Coming up on Wednesday is the easier of two Pyrenean stages. But, Ludwig’s favorite, Landis, said it wouldn’t be that easy. “The first mountain stage already has two demanding tests, the Col de Soudet and the Marie-Blanque,” Landis said. “But I think, because the second mountain is 40km from the finish, there could be a large group going for the win.”

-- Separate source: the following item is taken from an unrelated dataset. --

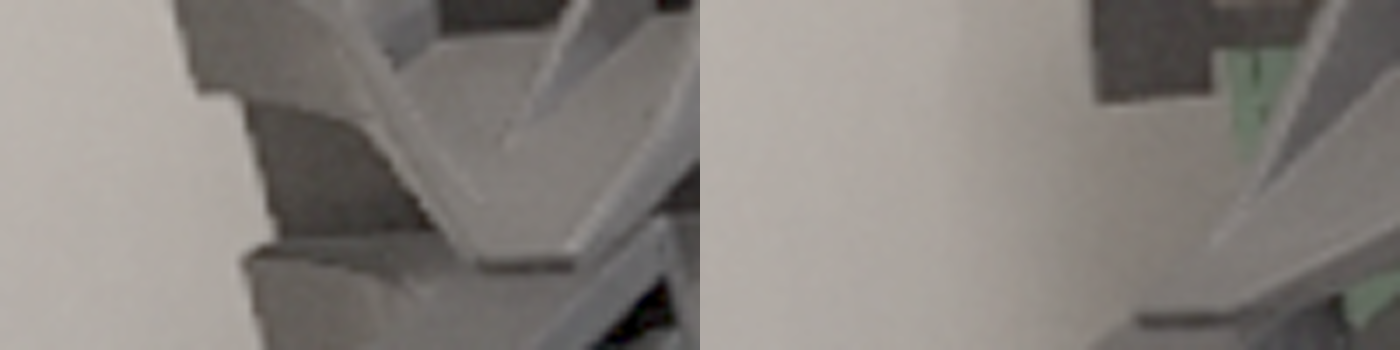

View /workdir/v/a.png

Chris Horner, Landis’s teammate at Mercury in 2000 and 2001, didn’t agree completely with that assessment of Wednesday’s stage 10. “You take your top 10 or 15 GC favorites, those guys will finish in the group together,” he said. “It’ll probably be a decent-sized group, but there’s going to be a break that stays off, and then someone in that break that’s outside the top 15 favorites is gonna be in there who takes the jersey.”
Horner’s bold prediction may not be as crazy as it sounds. On stage 10 from Bayonne to Pau in 1966, in a similar course through the Pyrenees, a 20-rider break finished nine minutes ahead of the main pack. In that break were men regarded as second-tier favorites, Lucien Aimar (a teammate of race favorite Jacques Anquetil) and Jan Janssen (regarded as a classics rider after winning the world title two years earlier). Altig and Janssen finished 1-2 in Paris.
At this year’s wild Tour, perhaps a similar situation could develop, especially as T-Mobile hasn’t specified who its leader will be. Horner observed, “If there’s a break [Wednesday] there will most likely be a T-Mobile guy in it. If not, then we’re gonna see who they’re really gonna ride for, which is the big question. Because they have the race leader, with Gontchar, but are they really gonna ride for Gontchar? I would say no. I’d say right now with the results I’ve seen and what I’ve seen in the past I don’t see them riding for Gontchar at all.
“But at some point they’ve got to ride. I don’t think that’ll be tomorrow. You’ve got a guy like [Giuseppe] Guerini [35th on GC at 4:30] that could be top 10 on GC … but if you let him go in the break and get 10 minutes maybe he can win. If you let any of those T-Mobile guys get in a break and get 10 minutes they might win the Tour.”
As for his own duties in stage 10, Horner said, “My job is to stay with Cadel [Evans] tomorrow, and help out the team in covering moves. And if I happen to get in [a break] then I’m not going to drop out of it, but I won’t use a lot of energy up to put myself in the move.”
Looking down the current top 20 on the GC list before stage 10, the men who should stay near the top include Landis, Rogers, Klöden, Karpets (Caisse d’Épargne), Evans (Davitamon-Lotto), Marcus Fothen (Gerolsteiner), Paolo Savoldelli (Discovery Channel), Menchov (Rabobank), Eddy Mazzoleni (T-Mobile), Carlos Sastre (CSC), George Hincapie (Discovery Channel) and Oscar Pereiro (Caisse d’Épargne).
As for climbers who can emerge, especially in a breakaway, they include Georg Totschnig (Gerolsteiner), José Rujano (Quick Step), Gilberto Simoni (Saunier Duval), Stefano Garzelli (Liquigas), Iban Mayo (Euskaltel), Levi Leipheimer (Gerolsteiner), Michael Rasmussen (Rabobank) and José Gomez Marchante (Saunier Duval).
Stage 10 will be raced in partly cloudy weather, with temperatures in the 70s on the climbs and 80s at the finish in Pau. There’s a chance of mist or a short rain shower on the last climb, the very steep Marie-Blanque. In other words, perfect conditions for a keenly anticipated stage that should provide some clues into who will win this mysterious Tour. At the very least, it will tell us who isn’t going to win.